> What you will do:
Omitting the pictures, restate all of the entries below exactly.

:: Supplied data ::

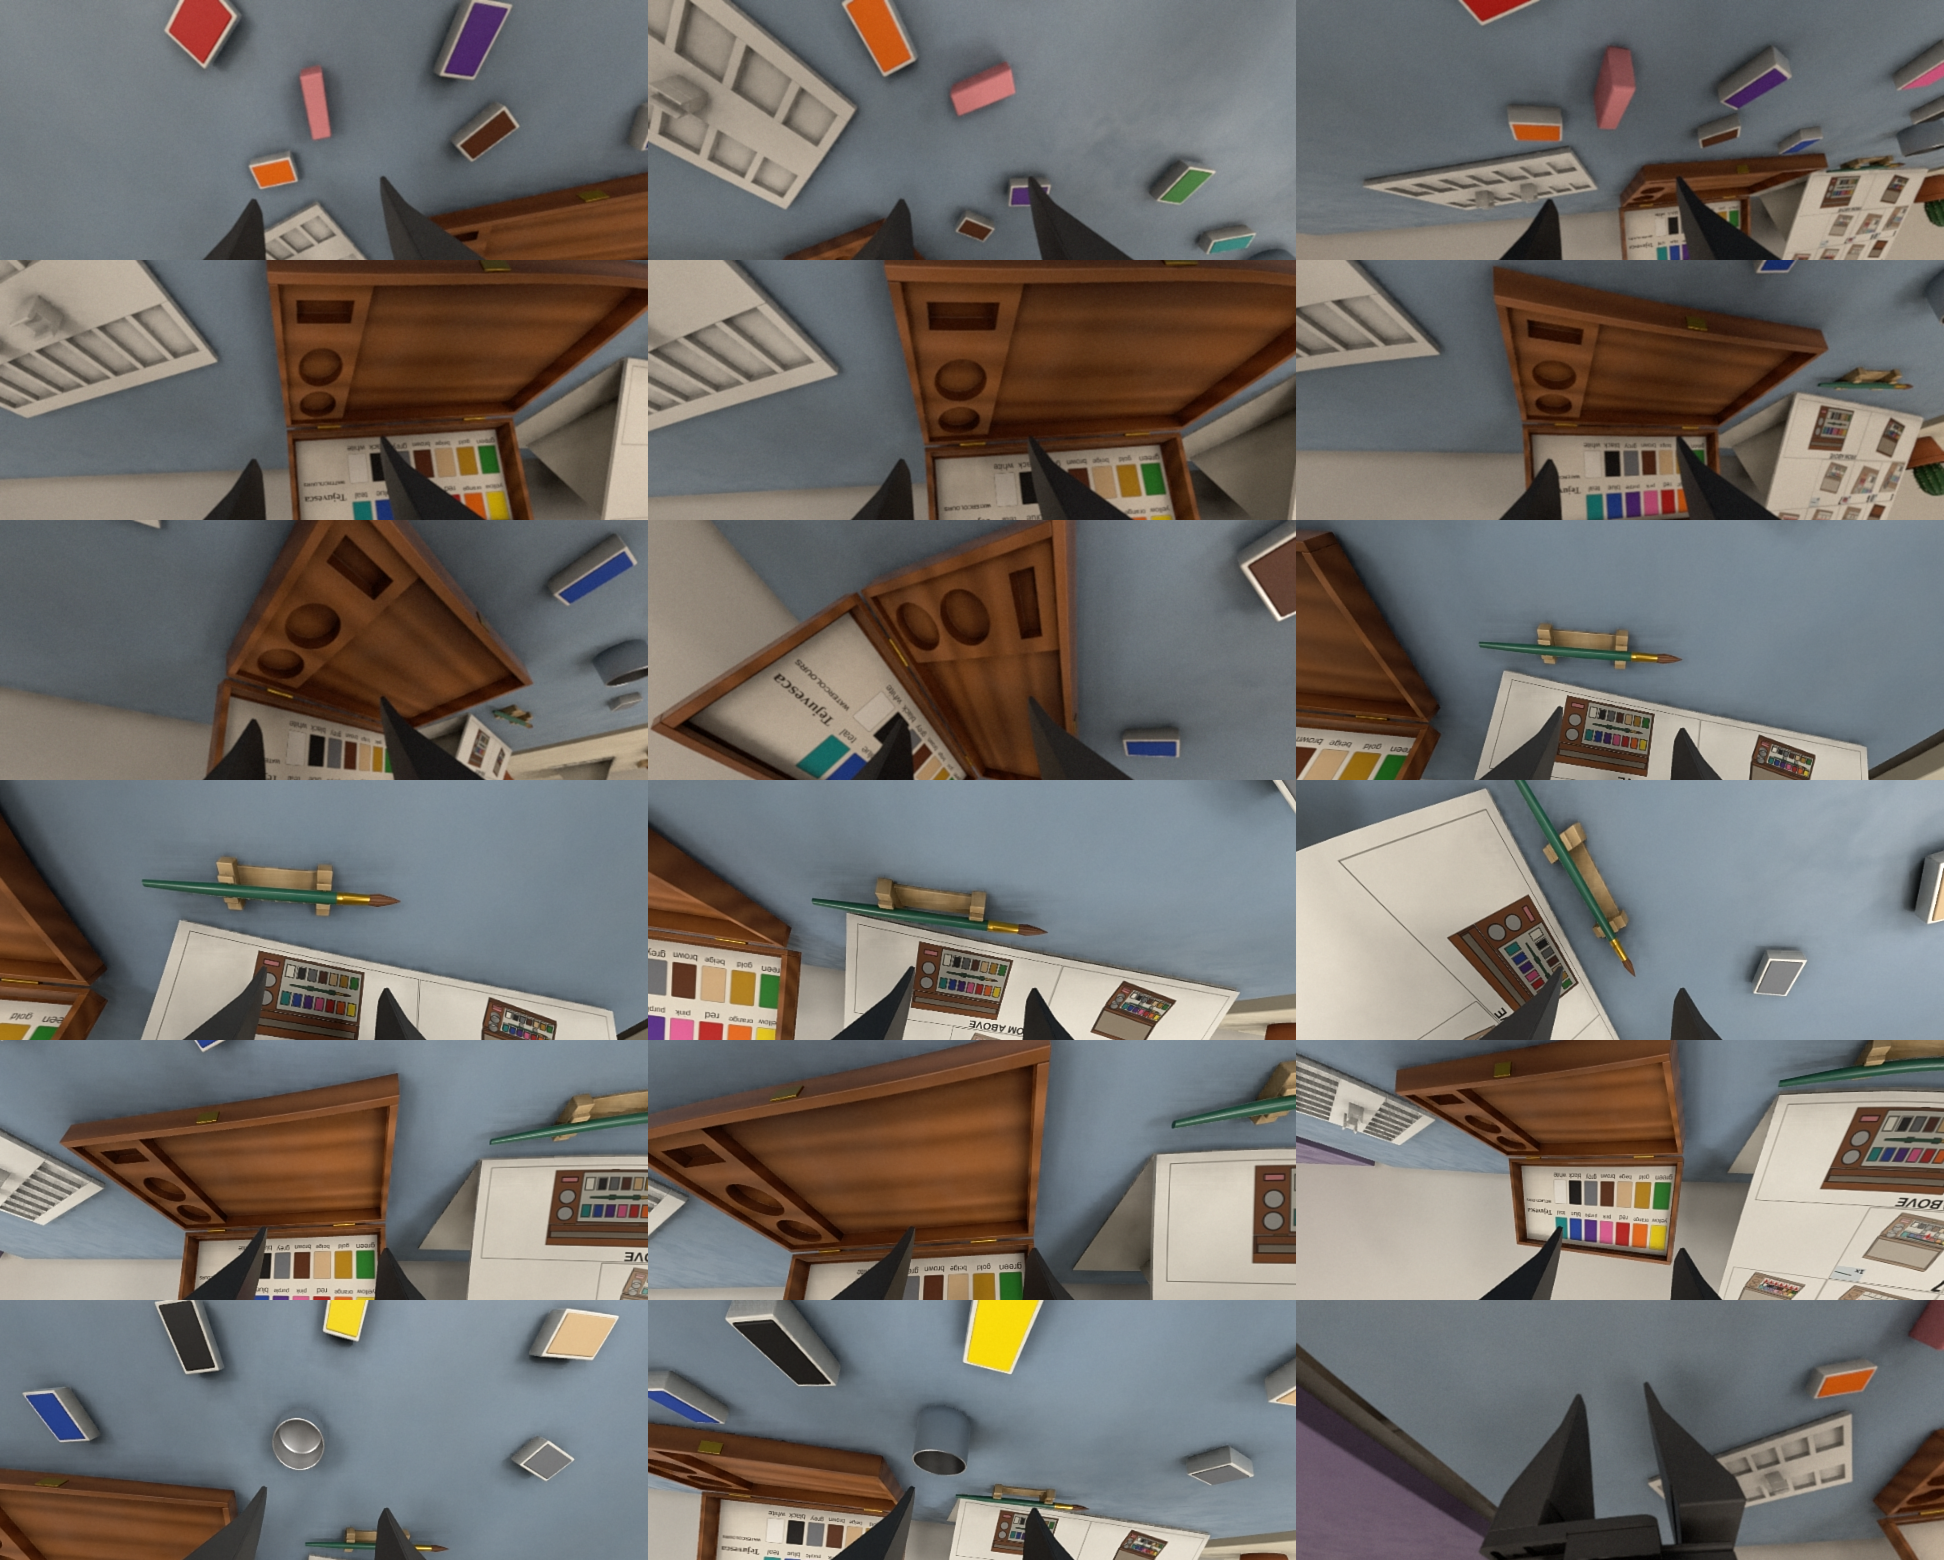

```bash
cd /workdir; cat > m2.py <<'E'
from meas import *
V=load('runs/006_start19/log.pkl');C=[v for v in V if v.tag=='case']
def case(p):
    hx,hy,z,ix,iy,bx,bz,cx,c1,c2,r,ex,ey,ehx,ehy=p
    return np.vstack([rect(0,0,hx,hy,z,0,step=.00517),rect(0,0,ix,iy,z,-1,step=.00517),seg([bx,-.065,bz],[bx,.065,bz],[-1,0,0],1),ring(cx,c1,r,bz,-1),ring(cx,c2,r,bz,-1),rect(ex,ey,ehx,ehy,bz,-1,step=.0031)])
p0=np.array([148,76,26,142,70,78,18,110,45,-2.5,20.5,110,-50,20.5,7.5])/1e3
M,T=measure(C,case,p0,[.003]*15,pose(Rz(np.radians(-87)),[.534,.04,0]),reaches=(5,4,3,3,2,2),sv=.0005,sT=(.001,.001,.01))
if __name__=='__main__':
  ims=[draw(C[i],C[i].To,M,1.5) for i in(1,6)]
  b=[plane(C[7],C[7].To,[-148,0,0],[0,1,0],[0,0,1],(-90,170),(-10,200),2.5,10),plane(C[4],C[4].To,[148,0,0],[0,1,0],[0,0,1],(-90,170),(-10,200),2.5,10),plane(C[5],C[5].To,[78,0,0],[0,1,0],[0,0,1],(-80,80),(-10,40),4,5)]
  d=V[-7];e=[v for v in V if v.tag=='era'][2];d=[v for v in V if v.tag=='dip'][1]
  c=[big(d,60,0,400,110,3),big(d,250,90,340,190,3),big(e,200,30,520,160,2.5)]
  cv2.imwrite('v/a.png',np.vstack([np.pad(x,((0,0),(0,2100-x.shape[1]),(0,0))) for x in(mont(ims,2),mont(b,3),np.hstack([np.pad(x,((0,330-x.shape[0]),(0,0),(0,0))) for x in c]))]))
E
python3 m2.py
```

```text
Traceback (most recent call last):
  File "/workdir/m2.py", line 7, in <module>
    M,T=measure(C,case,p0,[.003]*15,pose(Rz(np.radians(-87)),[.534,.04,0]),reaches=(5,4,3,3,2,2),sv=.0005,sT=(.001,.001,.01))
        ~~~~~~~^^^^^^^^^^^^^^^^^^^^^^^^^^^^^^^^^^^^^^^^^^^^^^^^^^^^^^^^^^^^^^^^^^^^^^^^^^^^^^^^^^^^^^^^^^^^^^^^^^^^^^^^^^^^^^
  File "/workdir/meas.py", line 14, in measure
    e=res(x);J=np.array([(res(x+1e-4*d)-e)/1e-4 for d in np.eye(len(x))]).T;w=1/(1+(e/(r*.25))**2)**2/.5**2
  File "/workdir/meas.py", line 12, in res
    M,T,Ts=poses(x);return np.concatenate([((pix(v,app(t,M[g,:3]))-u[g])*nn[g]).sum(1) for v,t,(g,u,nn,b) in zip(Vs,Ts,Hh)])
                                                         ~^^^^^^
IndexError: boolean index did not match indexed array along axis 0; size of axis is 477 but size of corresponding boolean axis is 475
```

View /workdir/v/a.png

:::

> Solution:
```bash
cd /workdir; cat > m2.py <<'E'
from meas import *
V=load('runs/006_start19/log.pkl');C=[v for v in V if v.tag=='case']
def case(p):
    hx,hy,z,ix,iy,bx,bz,cx,c1,c2,r,ex,ey,ehx,ehy=p
    return np.vstack([rect(0,0,hx,hy,z,0,step=.00517),rect(0,0,ix,iy,z,-1,step=.00517),seg([bx,-.065,bz],[bx,.065,bz],[-1,0,0],1),ring(cx,c1,r,bz,-1),ring(cx,c2,r,bz,-1),rect(ex,ey,ehx,ehy,bz,-1,step=.0031)])
p0=np.array([148,76,26,142,70,78,18,110,45,-2.5,20.5,110,-50,20.5,7.5])/1e3
M,T=measure(C,case,p0,[.003]*15,pose(Rz(np.radians(-87)),[.534,.04,0]),reaches=(5,4,3,3,2,2),sv=.0005,sT=(.001,.001,.01))
if __name__=='__main__':
  ims=[draw(C[i],C[i].To,M,1.5) for i in(1,6)]
  b=[plane(C[7],C[7].To,[-148,0,0],[0,1,0],[0,0,1],(-90,170),(-10,200),2.5,10),plane(C[4],C[4].To,[148,0,0],[0,1,0],[0,0,1],(-90,170),(-10,200),2.5,10),plane(C[5],C[5].To,[78,0,0],[0,1,0],[0,0,1],(-80,80),(-10,40),4,5)]
  d=V[-7];e=[v for v in V if v.tag=='era'][2];d=[v for v in V if v.tag=='dip'][1]
  c=[big(d,60,0,400,110,3),big(d,250,90,340,190,3),big(e,200,30,520,160,2.5)]
  cv2.imwrite('v/a.png',np.vstack([np.pad(x,((0,0),(0,2100-x.shape[1]),(0,0))) for x in(mont(ims,2),mont(b,3),np.hstack([np.pad(x,((0,330-x.shape[0]),(0,0),(0,0))) for x in c]))]))
E
python3 m2.py
```

```text
Traceback (most recent call last):
  File "/workdir/m2.py", line 7, in <module>
    M,T=measure(C,case,p0,[.003]*15,pose(Rz(np.radians(-87)),[.534,.04,0]),reaches=(5,4,3,3,2,2),sv=.0005,sT=(.001,.001,.01))
        ~~~~~~~^^^^^^^^^^^^^^^^^^^^^^^^^^^^^^^^^^^^^^^^^^^^^^^^^^^^^^^^^^^^^^^^^^^^^^^^^^^^^^^^^^^^^^^^^^^^^^^^^^^^^^^^^^^^^^
  File "/workdir/meas.py", line 14, in measure
    e=res(x);J=np.array([(res(x+1e-4*d)-e)/1e-4 for d in np.eye(len(x))]).T;w=1/(1+(e/(r*.25))**2)**2/.5**2
  File "/workdir/meas.py", line 12, in res
    M,T,Ts=poses(x);return np.concatenate([((pix(v,app(t,M[g,:3]))-u[g])*nn[g]).sum(1) for v,t,(g,u,nn,b) in zip(Vs,Ts,Hh)])
                                                         ~^^^^^^
IndexError: boolean index did not match indexed array along axis 0; size of axis is 477 but size of corresponding boolean axis is 475
```

View /workdir/v/a.png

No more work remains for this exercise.